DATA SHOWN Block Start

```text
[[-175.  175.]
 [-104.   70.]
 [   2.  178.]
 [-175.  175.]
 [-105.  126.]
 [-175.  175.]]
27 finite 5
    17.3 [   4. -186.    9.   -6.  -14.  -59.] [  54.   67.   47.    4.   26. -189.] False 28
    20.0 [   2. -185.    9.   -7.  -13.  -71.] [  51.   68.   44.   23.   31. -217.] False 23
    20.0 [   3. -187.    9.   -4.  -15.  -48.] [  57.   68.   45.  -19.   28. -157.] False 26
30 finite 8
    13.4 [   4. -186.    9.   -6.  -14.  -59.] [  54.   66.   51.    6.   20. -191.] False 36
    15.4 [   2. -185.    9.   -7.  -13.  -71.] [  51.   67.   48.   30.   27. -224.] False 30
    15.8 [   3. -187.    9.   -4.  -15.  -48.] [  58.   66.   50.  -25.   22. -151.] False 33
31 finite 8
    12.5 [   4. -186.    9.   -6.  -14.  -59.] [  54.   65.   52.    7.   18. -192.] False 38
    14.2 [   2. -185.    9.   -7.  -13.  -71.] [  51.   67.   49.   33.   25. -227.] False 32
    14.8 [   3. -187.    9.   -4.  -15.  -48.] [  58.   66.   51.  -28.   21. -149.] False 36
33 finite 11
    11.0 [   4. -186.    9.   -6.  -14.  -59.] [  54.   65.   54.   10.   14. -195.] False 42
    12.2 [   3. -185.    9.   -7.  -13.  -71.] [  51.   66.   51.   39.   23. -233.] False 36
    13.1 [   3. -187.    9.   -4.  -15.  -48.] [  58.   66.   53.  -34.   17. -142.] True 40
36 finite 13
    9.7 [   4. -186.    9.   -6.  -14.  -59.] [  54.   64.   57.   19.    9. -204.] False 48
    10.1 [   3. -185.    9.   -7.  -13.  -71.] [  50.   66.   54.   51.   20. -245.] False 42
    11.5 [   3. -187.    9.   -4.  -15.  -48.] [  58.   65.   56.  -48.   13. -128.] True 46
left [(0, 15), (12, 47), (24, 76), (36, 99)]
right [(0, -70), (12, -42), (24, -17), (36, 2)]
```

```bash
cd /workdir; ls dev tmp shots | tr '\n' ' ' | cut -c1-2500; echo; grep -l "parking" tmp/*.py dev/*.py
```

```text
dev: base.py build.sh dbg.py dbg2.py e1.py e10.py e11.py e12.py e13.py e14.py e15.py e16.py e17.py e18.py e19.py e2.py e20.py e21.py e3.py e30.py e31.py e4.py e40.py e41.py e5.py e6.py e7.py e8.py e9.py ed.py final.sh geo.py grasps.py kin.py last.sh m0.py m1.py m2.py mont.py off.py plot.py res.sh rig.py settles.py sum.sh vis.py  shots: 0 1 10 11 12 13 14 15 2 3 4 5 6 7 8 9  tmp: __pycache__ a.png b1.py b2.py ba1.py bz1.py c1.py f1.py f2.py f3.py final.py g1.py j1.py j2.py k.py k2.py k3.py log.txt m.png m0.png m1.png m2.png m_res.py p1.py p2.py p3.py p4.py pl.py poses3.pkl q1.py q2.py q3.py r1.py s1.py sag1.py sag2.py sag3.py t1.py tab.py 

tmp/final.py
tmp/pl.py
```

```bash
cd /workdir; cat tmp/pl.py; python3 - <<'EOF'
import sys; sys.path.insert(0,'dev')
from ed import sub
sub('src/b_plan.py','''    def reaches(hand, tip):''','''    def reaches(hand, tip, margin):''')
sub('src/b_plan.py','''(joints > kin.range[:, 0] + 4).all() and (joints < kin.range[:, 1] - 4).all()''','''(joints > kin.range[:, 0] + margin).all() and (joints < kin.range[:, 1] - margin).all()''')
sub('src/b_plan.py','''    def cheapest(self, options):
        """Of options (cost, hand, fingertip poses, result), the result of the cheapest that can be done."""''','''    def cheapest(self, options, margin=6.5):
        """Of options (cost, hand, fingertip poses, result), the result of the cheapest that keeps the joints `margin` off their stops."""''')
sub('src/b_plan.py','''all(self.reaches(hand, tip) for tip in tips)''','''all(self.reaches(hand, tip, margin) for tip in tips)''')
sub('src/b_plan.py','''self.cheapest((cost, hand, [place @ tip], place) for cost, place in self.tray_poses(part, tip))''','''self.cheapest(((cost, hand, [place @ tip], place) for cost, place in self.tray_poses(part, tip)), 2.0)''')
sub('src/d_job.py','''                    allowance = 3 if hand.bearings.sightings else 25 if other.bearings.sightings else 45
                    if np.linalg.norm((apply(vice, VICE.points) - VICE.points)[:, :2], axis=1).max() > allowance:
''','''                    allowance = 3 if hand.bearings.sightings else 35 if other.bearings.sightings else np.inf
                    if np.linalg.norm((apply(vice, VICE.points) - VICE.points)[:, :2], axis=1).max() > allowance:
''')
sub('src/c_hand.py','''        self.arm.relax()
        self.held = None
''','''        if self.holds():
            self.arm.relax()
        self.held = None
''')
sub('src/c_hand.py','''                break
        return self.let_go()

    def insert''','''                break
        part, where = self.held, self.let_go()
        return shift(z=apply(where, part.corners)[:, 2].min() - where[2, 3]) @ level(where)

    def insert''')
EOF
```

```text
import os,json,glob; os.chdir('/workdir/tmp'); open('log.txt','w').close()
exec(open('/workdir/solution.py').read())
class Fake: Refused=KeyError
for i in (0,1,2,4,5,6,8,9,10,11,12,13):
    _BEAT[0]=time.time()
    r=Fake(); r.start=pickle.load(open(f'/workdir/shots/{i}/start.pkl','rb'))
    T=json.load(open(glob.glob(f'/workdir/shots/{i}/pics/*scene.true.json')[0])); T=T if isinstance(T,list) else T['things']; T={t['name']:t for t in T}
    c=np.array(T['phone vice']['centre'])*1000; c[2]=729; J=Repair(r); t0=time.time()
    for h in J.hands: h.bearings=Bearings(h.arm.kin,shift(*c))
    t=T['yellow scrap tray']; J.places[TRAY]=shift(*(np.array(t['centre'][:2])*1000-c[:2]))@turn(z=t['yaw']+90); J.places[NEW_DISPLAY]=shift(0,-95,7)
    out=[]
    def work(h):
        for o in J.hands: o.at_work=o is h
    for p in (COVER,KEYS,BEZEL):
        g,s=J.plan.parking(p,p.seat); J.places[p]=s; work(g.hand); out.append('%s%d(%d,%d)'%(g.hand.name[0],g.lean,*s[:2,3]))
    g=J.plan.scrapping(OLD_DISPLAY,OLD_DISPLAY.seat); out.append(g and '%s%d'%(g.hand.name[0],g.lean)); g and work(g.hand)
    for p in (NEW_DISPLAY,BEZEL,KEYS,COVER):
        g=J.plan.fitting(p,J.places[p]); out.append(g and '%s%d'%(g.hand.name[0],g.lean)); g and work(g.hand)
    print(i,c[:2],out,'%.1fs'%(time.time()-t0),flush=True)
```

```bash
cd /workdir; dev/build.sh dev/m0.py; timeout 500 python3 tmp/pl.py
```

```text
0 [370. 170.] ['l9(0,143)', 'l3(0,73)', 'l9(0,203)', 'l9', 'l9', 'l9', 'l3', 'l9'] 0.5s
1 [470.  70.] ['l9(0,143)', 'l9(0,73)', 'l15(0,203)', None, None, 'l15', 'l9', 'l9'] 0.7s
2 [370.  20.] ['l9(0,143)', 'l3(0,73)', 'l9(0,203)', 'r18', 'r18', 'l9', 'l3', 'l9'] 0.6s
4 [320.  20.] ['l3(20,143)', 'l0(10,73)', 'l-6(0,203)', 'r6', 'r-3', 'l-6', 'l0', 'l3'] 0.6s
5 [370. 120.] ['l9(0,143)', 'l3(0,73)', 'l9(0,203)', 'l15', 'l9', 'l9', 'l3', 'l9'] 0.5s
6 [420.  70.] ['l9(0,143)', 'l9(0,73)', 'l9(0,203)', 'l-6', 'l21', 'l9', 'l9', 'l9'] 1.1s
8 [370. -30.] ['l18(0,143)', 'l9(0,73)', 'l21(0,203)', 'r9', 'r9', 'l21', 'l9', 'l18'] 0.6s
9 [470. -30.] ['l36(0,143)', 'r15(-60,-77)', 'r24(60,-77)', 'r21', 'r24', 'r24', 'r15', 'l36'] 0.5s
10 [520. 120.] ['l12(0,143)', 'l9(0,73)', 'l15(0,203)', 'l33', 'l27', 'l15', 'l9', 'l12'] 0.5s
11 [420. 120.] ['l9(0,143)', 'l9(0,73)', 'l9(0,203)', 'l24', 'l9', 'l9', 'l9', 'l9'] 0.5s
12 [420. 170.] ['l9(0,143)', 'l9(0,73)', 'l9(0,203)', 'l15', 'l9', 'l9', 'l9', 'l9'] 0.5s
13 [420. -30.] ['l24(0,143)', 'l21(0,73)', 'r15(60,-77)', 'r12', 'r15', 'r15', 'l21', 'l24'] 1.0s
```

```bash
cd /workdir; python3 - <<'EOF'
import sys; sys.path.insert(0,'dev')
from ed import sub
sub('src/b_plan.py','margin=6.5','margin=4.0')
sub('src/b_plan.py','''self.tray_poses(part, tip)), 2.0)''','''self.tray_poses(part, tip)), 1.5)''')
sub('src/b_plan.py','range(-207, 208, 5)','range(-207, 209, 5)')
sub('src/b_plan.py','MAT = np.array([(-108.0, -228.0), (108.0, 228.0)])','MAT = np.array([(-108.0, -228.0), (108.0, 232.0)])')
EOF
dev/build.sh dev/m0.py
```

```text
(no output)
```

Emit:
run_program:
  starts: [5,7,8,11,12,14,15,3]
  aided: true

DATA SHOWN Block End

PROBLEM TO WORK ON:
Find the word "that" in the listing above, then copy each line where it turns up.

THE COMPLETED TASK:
        """Of options (cost, hand, fingertip poses, result), the result of the cheapest that can be done."""''','''    def cheapest(self, options, margin=6.5):
        """Of options (cost, hand, fingertip poses, result), the result of the cheapest that keeps the joints `margin` off their stops."""''')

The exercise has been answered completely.